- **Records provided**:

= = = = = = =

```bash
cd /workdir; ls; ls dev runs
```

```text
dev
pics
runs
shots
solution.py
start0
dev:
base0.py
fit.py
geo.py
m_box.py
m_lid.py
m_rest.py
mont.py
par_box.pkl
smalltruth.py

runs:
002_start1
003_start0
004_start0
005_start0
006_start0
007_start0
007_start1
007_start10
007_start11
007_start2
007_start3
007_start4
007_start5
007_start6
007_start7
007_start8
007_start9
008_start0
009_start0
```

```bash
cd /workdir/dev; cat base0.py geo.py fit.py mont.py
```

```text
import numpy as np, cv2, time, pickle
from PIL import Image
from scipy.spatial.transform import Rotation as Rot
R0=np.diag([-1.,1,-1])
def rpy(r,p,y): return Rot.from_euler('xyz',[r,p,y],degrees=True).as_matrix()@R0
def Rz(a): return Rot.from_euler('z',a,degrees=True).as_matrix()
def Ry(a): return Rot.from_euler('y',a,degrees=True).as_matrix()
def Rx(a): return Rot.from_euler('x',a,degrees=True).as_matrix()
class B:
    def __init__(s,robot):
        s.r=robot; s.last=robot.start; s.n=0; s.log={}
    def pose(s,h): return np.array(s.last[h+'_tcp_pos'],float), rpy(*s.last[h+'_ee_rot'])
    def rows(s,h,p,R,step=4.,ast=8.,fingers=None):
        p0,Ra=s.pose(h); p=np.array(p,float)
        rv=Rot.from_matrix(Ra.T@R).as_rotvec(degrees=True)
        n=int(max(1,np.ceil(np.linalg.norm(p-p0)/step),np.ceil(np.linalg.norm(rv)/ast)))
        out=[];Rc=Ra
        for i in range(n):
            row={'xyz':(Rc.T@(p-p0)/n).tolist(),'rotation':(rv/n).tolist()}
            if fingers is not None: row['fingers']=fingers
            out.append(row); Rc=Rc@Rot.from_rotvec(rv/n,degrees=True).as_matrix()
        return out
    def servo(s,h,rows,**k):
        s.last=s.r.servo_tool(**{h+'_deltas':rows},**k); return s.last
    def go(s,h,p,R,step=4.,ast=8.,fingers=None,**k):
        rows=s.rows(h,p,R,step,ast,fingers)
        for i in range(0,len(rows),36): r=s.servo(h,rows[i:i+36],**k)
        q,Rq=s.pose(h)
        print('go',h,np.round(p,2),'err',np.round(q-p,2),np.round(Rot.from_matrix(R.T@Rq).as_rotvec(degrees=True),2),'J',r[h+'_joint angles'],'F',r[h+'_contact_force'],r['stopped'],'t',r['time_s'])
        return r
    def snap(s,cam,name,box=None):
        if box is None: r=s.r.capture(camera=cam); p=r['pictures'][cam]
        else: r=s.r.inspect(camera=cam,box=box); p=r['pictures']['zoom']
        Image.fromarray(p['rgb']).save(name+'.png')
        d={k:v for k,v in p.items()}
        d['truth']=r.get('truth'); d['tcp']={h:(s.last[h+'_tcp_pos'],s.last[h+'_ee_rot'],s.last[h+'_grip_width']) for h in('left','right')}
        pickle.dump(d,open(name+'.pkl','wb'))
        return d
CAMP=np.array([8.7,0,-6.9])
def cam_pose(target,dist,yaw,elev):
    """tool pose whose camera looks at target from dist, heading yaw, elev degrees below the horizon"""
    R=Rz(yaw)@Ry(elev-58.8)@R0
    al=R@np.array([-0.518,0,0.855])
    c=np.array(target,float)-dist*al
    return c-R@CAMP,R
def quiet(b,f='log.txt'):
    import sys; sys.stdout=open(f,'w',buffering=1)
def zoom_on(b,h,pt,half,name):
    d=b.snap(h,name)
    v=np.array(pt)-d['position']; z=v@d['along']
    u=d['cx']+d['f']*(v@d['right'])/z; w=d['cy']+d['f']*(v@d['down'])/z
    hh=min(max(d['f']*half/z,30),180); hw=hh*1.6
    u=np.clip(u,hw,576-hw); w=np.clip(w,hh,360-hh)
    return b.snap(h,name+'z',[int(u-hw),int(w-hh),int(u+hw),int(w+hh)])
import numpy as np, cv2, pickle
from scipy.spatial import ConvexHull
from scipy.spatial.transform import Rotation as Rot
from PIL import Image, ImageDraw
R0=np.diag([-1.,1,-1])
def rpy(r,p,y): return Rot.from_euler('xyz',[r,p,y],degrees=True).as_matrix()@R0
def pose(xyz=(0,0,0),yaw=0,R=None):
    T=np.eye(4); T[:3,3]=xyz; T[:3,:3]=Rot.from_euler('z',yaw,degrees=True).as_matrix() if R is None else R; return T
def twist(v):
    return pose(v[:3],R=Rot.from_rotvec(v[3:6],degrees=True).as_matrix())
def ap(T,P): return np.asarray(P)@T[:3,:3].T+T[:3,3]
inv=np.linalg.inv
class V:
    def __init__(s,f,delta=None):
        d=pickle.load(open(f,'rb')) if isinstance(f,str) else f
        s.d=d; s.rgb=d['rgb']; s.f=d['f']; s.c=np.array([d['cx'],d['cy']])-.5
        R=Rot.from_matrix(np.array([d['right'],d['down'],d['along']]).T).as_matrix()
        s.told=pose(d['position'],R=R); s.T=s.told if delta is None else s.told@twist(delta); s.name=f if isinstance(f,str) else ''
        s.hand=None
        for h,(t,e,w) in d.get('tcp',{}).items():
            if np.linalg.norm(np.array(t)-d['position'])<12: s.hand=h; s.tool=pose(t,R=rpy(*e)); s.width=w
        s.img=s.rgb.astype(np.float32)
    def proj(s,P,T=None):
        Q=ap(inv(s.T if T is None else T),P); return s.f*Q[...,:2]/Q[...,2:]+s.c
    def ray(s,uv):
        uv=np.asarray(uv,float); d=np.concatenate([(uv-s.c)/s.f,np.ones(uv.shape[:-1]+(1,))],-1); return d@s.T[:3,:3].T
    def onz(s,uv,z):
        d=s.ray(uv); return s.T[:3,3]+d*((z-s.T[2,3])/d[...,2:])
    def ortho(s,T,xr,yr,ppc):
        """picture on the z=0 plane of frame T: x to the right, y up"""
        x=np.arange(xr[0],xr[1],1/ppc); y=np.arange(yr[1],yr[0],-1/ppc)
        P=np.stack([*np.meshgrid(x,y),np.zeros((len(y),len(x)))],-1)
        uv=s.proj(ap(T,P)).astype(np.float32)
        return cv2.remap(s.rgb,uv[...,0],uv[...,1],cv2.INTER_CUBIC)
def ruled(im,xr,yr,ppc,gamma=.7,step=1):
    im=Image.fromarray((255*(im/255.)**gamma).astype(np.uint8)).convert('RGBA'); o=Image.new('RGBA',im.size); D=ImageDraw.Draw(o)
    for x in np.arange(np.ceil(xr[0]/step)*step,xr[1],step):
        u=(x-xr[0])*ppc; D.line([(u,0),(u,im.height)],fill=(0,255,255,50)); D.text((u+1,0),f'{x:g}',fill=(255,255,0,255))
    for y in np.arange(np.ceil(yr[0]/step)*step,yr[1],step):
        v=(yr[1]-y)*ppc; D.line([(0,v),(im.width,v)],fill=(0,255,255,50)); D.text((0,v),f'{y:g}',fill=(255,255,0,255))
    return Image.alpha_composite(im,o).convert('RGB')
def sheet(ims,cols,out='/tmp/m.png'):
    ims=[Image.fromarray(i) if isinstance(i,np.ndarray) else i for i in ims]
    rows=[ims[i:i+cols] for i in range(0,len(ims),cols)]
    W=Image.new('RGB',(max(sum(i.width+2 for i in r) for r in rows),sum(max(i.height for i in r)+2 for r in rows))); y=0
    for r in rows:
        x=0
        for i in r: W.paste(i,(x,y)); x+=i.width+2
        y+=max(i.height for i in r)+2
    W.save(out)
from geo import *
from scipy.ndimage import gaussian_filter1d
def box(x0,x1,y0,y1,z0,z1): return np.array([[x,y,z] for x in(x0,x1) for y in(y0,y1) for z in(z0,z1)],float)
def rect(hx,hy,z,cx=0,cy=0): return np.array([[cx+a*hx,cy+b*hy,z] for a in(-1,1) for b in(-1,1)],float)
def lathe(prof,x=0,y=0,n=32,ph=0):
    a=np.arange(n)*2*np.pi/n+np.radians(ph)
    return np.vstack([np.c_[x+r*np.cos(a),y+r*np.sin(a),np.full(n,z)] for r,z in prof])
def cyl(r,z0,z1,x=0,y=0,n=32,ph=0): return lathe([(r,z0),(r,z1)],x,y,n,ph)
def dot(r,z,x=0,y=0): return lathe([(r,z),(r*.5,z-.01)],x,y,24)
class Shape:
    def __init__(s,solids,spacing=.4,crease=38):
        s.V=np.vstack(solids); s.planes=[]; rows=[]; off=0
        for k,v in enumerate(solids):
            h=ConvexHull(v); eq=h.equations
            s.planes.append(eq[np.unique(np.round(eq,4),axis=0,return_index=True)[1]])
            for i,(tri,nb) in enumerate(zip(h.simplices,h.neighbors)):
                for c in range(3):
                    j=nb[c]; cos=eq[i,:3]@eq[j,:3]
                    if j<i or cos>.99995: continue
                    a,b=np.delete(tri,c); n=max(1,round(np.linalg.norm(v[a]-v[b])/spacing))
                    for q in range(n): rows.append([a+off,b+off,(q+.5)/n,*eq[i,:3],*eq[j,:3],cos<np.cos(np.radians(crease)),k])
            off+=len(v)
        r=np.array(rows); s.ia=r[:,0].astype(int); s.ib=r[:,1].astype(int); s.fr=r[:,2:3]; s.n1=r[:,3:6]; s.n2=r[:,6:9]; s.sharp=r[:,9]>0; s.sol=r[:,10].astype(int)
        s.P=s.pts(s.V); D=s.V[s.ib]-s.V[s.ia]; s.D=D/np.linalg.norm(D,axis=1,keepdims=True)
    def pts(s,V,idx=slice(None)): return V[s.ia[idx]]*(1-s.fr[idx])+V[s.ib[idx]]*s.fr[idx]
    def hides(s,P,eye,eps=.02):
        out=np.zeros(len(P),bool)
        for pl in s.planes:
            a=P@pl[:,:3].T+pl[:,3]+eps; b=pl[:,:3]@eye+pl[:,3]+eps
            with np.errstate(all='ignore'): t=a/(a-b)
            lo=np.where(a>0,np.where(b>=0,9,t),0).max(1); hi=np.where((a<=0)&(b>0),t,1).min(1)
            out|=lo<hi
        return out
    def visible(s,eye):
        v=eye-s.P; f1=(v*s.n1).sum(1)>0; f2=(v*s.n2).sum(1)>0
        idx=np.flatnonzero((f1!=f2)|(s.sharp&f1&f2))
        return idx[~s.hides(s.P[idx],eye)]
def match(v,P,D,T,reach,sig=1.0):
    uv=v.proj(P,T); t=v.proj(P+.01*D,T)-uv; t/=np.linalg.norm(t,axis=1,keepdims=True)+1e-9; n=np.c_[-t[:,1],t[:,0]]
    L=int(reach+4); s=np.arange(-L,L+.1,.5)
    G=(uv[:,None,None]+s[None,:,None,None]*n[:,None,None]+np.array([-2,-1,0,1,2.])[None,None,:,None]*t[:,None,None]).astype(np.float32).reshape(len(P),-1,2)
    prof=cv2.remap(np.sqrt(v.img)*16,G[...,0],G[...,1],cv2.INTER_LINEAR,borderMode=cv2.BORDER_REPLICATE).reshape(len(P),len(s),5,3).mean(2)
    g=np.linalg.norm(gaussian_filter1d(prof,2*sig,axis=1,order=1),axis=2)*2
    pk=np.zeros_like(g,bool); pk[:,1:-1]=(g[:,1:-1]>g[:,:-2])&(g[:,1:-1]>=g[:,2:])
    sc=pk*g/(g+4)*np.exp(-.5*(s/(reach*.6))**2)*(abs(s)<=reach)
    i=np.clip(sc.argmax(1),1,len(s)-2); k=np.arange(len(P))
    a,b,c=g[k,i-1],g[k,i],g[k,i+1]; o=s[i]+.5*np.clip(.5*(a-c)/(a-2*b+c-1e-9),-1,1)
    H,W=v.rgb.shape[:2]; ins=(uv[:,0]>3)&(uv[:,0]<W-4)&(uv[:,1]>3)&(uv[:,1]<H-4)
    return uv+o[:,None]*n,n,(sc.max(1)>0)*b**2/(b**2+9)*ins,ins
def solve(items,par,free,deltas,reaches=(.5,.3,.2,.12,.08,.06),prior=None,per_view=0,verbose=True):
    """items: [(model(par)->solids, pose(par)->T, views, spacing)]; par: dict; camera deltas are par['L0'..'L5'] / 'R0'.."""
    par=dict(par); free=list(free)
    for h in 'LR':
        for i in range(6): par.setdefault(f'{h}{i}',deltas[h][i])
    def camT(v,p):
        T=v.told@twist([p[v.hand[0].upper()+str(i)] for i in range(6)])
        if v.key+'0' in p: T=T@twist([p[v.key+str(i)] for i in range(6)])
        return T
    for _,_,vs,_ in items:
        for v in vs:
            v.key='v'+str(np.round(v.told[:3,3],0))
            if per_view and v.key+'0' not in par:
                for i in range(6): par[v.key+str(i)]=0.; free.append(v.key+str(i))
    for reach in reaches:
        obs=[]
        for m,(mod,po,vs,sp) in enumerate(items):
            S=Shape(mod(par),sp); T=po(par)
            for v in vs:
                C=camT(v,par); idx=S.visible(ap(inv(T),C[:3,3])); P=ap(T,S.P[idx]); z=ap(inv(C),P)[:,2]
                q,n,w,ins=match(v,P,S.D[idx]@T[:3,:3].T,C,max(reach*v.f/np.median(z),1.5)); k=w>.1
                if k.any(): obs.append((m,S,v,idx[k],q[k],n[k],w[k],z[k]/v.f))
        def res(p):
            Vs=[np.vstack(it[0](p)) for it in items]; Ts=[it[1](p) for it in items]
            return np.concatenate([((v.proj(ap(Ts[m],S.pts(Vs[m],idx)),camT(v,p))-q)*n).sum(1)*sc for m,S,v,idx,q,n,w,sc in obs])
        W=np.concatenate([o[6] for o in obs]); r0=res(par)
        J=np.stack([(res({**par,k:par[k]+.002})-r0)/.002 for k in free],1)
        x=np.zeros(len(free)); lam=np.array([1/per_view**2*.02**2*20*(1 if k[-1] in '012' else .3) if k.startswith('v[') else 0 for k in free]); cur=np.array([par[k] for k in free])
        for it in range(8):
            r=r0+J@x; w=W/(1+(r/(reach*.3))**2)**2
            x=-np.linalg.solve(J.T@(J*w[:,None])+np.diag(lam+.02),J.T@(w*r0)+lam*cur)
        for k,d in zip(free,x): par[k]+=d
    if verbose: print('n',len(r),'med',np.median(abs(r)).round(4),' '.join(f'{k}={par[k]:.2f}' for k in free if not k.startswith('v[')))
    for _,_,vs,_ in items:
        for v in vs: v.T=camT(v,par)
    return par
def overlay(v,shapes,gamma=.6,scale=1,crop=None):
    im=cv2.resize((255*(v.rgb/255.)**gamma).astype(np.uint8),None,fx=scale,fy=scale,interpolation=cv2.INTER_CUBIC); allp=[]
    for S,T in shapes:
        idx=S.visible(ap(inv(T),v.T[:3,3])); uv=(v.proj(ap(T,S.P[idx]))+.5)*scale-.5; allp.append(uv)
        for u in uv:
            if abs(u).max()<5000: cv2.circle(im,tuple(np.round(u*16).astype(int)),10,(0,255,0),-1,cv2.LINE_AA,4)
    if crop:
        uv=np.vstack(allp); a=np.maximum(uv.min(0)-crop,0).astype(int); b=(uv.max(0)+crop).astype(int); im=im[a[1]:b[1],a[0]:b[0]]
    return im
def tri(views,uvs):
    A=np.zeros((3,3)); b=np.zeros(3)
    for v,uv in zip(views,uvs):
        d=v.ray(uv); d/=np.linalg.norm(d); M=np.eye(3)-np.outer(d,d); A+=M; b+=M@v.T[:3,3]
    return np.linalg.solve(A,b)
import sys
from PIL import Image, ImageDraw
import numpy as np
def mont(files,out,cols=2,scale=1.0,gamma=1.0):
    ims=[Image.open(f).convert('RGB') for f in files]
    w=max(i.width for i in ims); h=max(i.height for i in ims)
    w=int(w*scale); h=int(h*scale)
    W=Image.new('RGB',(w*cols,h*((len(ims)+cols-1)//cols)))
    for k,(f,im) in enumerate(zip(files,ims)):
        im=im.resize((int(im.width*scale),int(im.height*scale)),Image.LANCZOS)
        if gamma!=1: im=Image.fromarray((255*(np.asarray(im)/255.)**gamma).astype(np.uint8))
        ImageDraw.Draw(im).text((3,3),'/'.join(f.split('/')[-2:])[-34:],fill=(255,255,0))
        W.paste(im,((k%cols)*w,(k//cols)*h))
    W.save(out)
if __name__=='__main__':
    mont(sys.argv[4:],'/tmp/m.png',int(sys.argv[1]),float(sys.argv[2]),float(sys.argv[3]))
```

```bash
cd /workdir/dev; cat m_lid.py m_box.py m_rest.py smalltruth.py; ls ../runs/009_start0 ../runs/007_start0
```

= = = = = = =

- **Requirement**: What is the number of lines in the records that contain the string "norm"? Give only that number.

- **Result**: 7